Rut sat back in his chair, considering his answer carefully. "Stevie and Donnie have been boosting booze from people's houses since they were twelve years old. Fighting. Drug dealing. Getting nice girls high, stealing their parents' cars — you name it, Stevie and Donnie have done it. I think they've pissed off more people in this town than any two boys I've ever known. But I should also say that nobody's ever given them half a chance, what with feeling the way they do about Milo. He's an ornery little cuss. Has a lot of bluster in him. Plus he's been at odds with the Vickers family for years, and if you tangle with them there is no way in hell you will ever come out ahead." Rut paused to sip his stout. "But Milo's okay in my book. When he's over here, he's always rewiring a lamp, fixing a leaky faucet. Never asks for anything in return. Milo's been a real friend. And a comfort, both of us being widowers and all."

"You were going to ask me something about Justine...."

"I feel bad for that girl," Rut confessed. "Let's face it, Stevie and Donnie will be furious about her being mixed up with Bement. Not just because of what happened but because of who he is." Bement Widdifield was the great Poochie Vickers's grandson by way of her daughter, Claudia, and Claudia's husband, Mark Widdifield.
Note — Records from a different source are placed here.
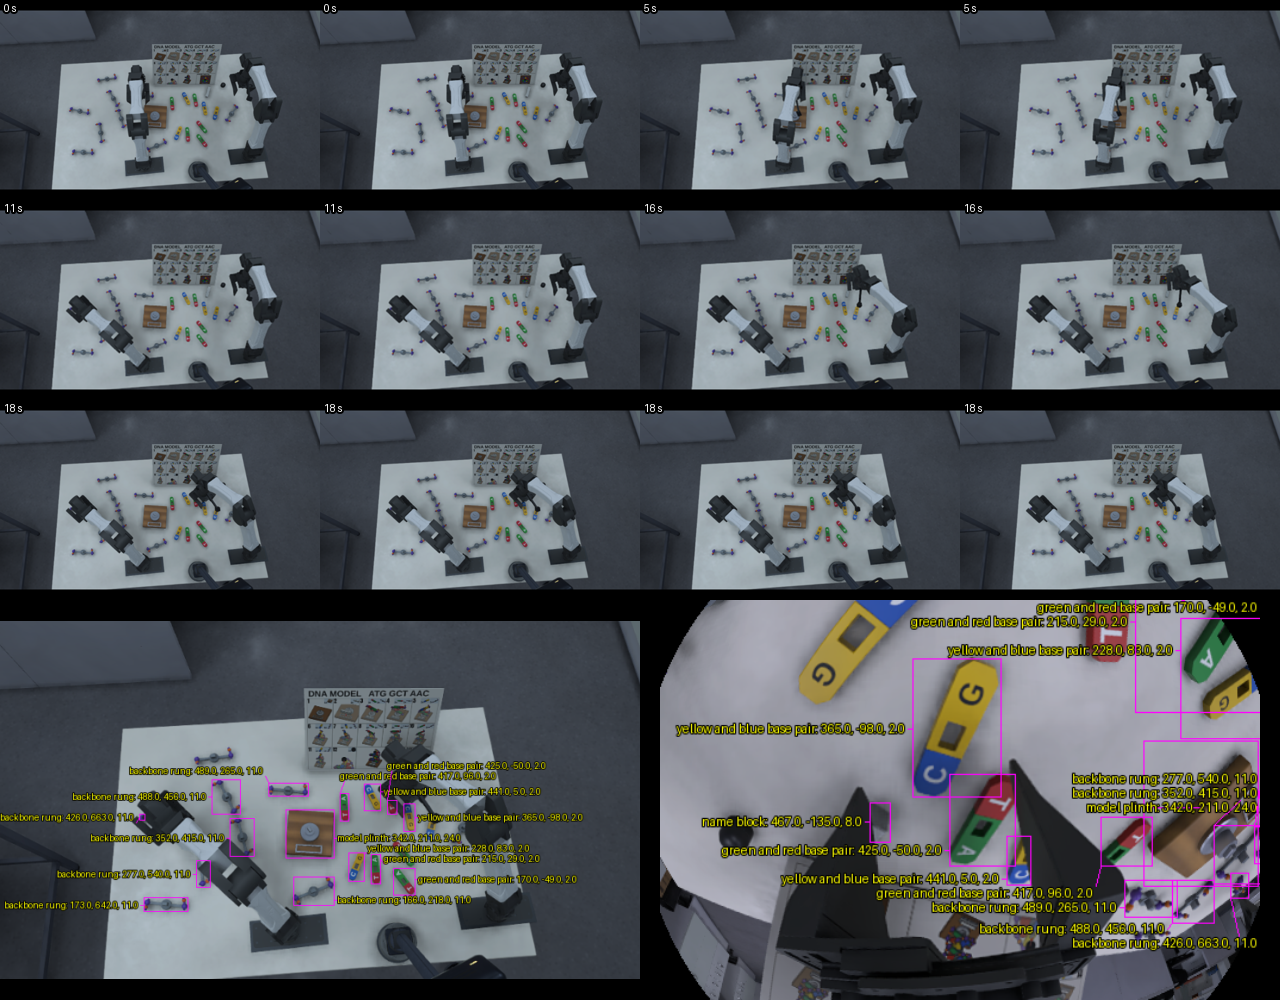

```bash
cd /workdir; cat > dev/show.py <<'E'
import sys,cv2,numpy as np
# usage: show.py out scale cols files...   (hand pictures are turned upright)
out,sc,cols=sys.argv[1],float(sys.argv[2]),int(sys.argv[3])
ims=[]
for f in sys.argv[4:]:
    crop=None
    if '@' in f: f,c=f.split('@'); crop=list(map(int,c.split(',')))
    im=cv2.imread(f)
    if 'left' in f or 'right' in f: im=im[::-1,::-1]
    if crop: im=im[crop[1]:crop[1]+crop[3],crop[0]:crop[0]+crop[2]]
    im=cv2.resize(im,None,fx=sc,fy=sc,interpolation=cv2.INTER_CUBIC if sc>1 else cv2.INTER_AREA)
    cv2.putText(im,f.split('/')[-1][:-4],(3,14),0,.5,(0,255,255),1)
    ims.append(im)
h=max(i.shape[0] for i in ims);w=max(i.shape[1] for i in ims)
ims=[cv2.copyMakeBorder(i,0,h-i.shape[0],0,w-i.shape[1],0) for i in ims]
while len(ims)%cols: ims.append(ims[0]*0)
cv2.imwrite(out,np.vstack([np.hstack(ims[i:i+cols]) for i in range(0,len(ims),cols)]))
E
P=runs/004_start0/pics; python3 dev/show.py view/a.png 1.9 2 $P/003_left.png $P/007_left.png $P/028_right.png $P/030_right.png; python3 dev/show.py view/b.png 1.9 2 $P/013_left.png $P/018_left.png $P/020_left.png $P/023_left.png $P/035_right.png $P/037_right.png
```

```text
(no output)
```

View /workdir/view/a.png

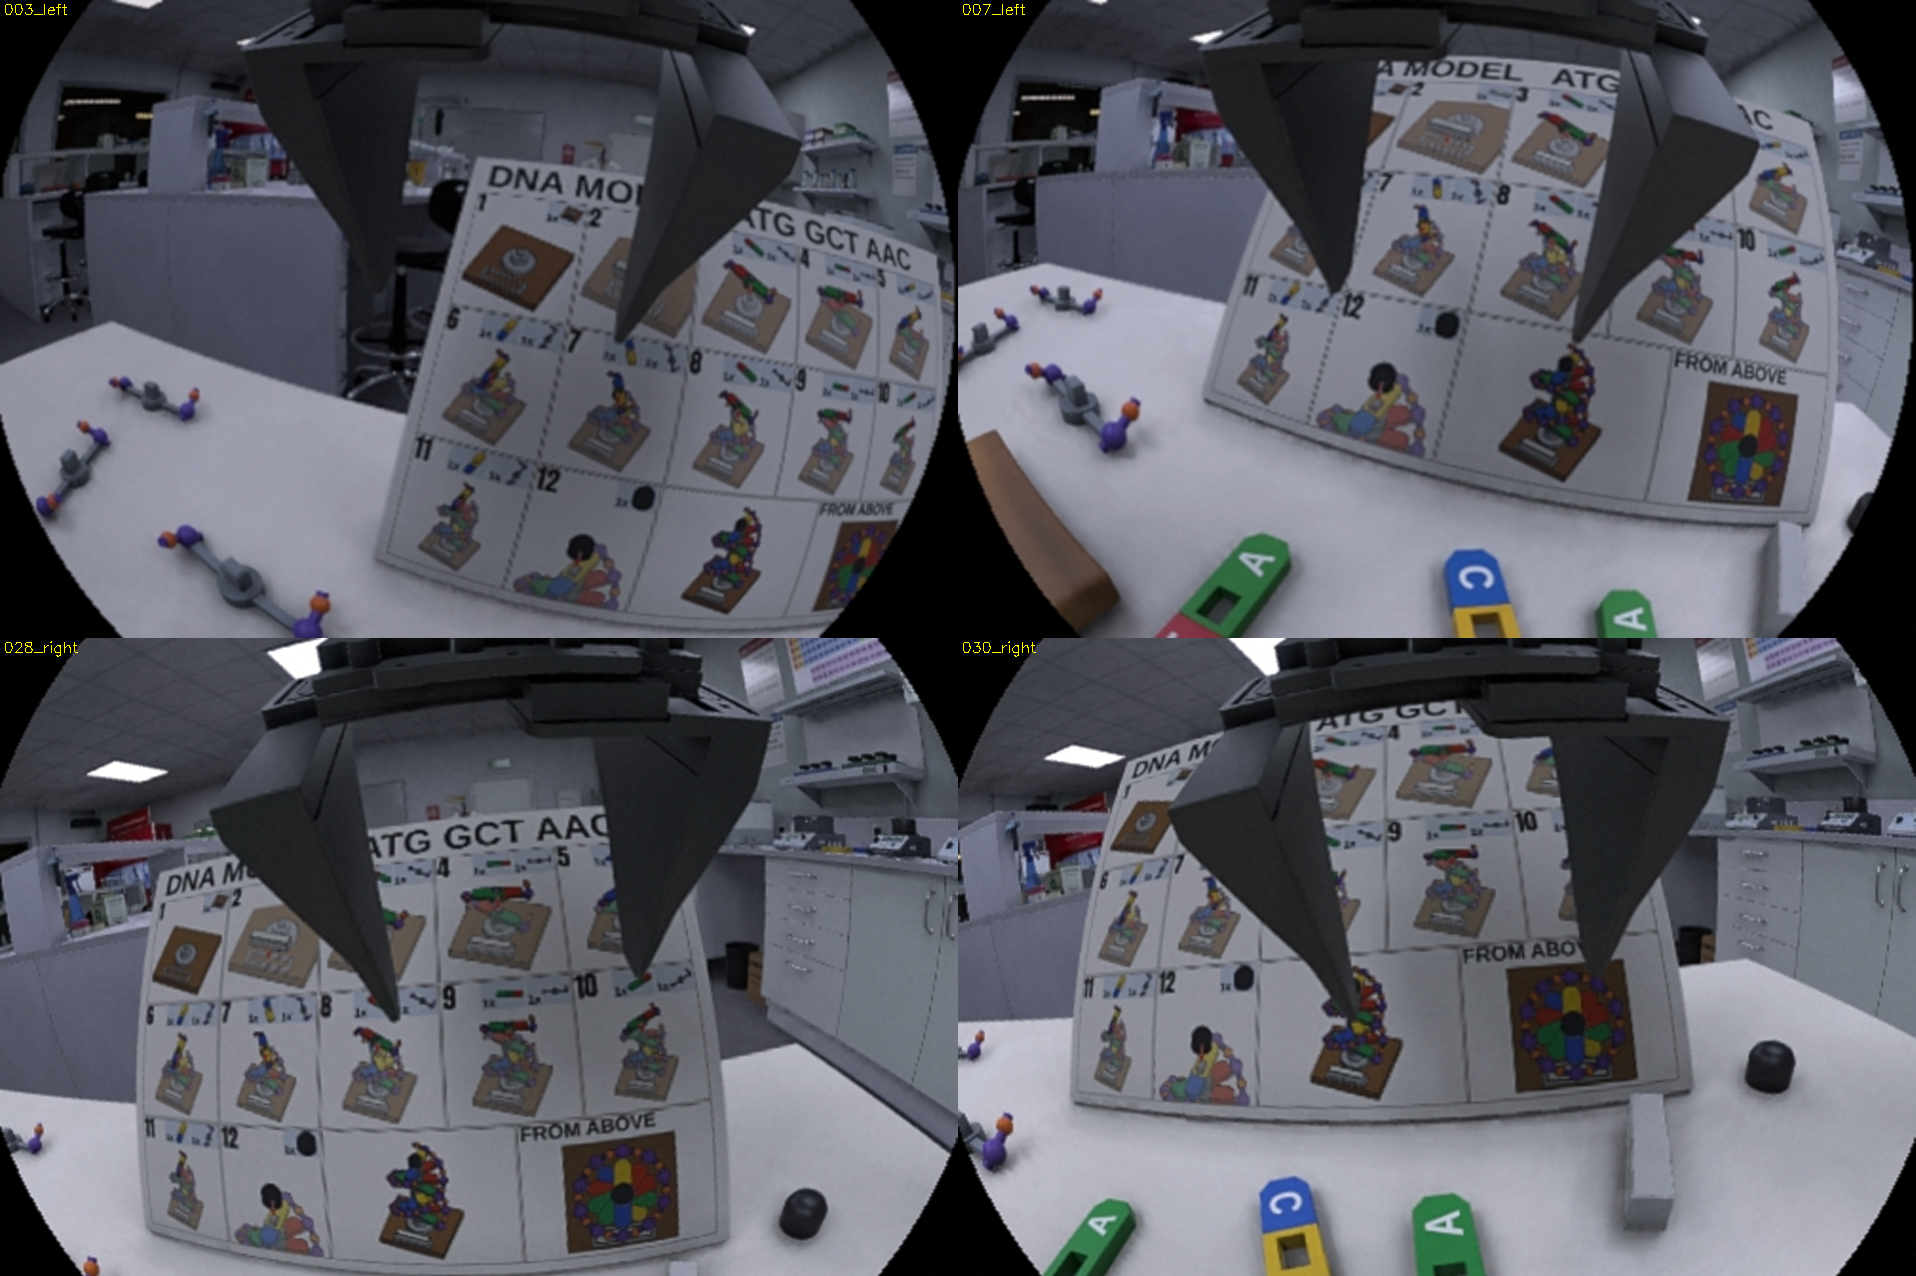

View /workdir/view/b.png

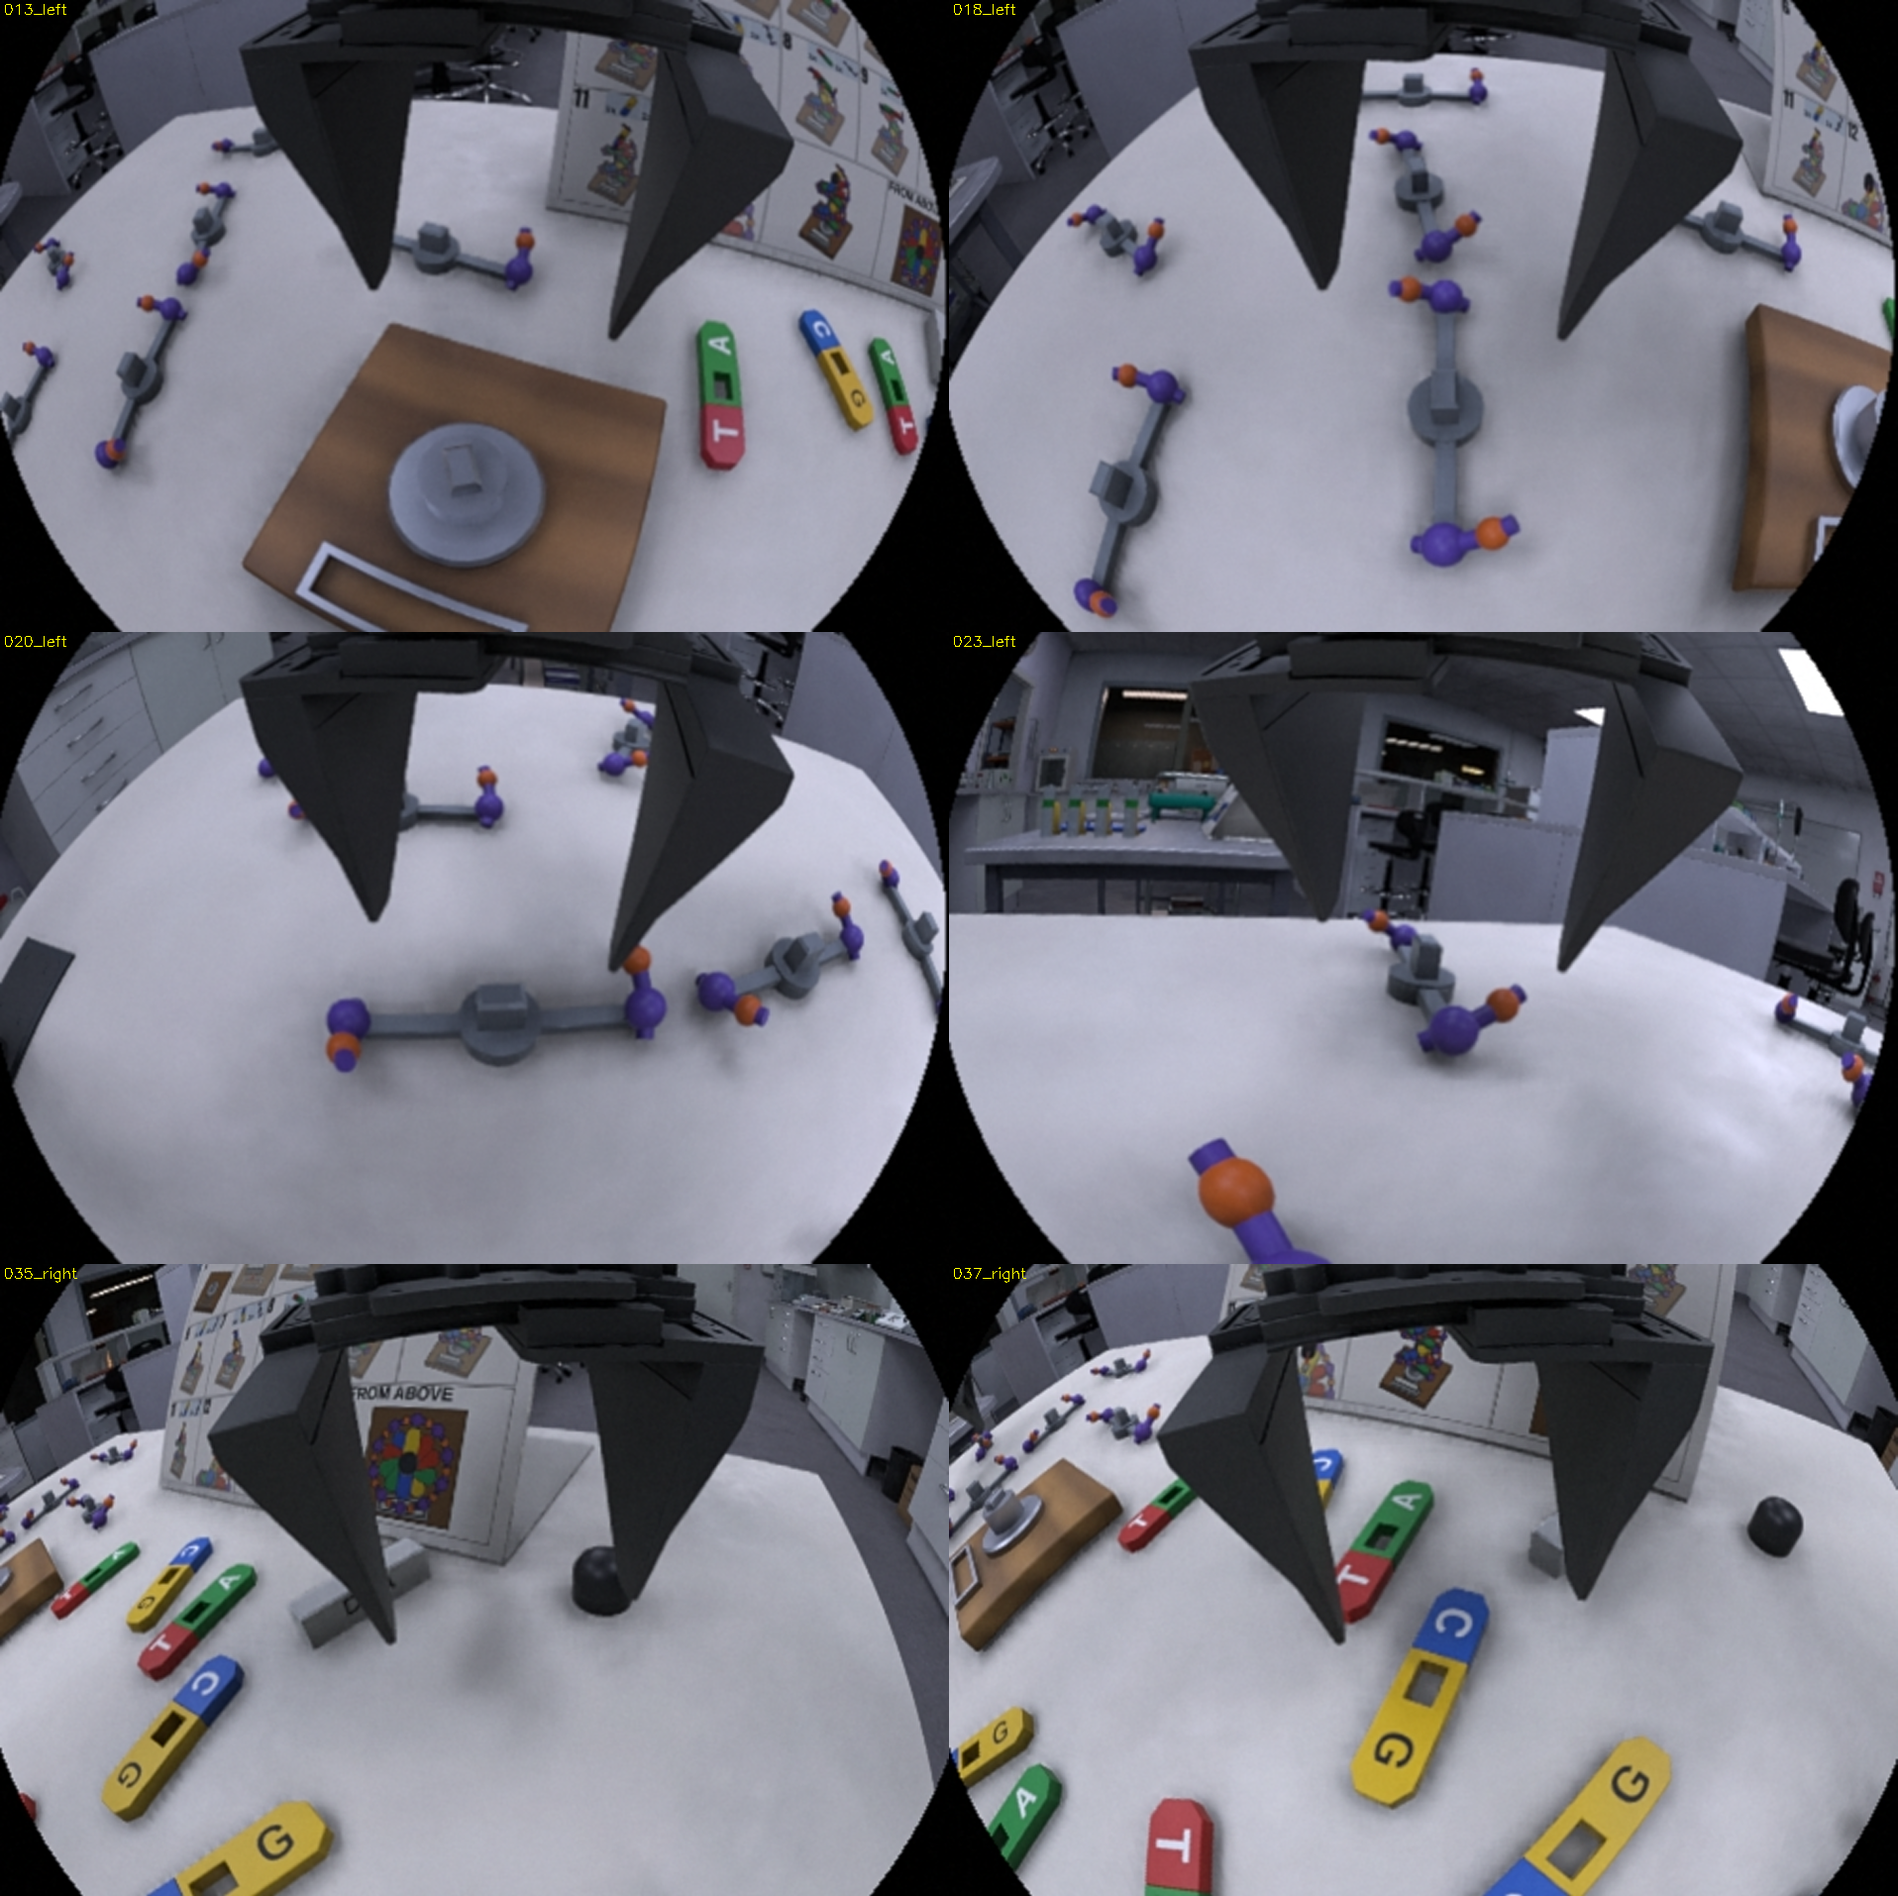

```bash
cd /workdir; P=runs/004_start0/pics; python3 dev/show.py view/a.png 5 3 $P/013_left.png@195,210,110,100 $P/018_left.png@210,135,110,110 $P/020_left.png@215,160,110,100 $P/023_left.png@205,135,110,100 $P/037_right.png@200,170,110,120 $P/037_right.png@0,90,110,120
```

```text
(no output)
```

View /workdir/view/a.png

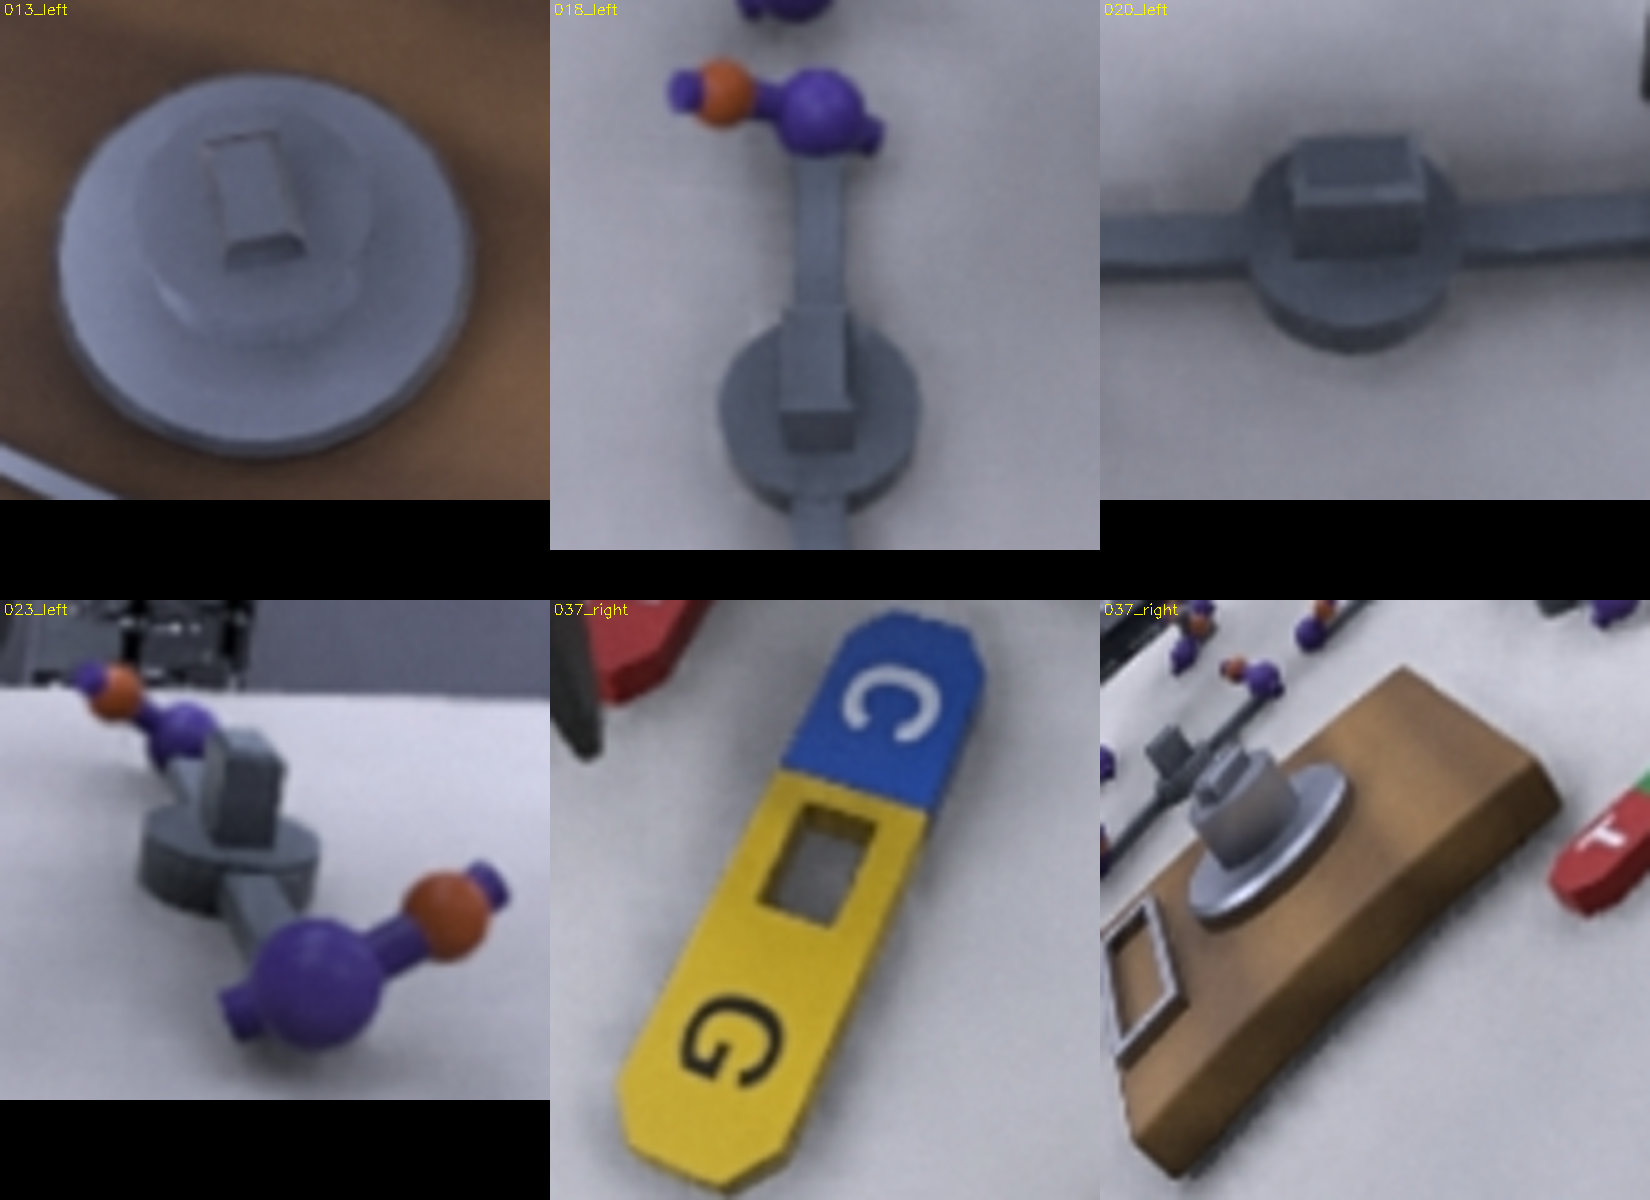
Claudia was Eric's older sister. "Milo's mad enough about it to spit. The Vickers are the reason he spent three years in jail himself. Claudia's none too happy either. She thinks the Kershaws are trash, every last one of them. Not that it's anyone's damned business. Bement's over twentyone. So is Justine. Who she dates is her own affair." Rut shifted around in his chair, sighing. "Mitch, she's like a granddaughter to me. Prettiest little thing you ever saw. Has a mouth on her like you wouldn't believe. Got that from Milo, I guess. I'm real concerned there'll be a kerfuffle now that the brothers are getting out. Not that I'm asking you to get in the middle. That's more a job for your exgirlfriend."

"She's not my exgirlfriend, Rut."

Rut frowned at him. "Are you sitting here telling me that you and the resident trooper weren't a hot and heavy item?"

"I'm telling you she's still hot and I'm still heavy. We didn't break up."

Rut peered across the table at Mitch doubtfully. "Word is, you popped the question, she turned you down, and you two are history."

Mitch didn't know how this splitsville rumor about Des Mitry and he had gotten started, but it had taken on the weight of absolute truth — no matter what he or his exceedingly bootylicious lady love said to the contrary. "Rut, what are you asking me to get in the middle of?"

The old postmaster hesitated, thumbing his chin. "Maybe this isn't such a good idea, what with there being so much bad blood."

"Why don't you let me be the judge of that? Tell me about the Vickers and the Kershaws. Why is there so much bad blood?"

"Well, I suppose I'm uniquely qualified to answer that, seeing as how I'm the only soul in town who's kin to both families. I'm related to the Kershaws through my late wife, Helen. She and Bessie Kershaw, Milo's mother, were cousins. And I'm first cousin to Poochie on my mother's side, the Dunlop side. Poochie's mom, Katherine, and my mom, Eunice, were sisters. Dunlop is an old, old name around these parts. It was Bish Dunlop, my granddad, who built Four Chimneys."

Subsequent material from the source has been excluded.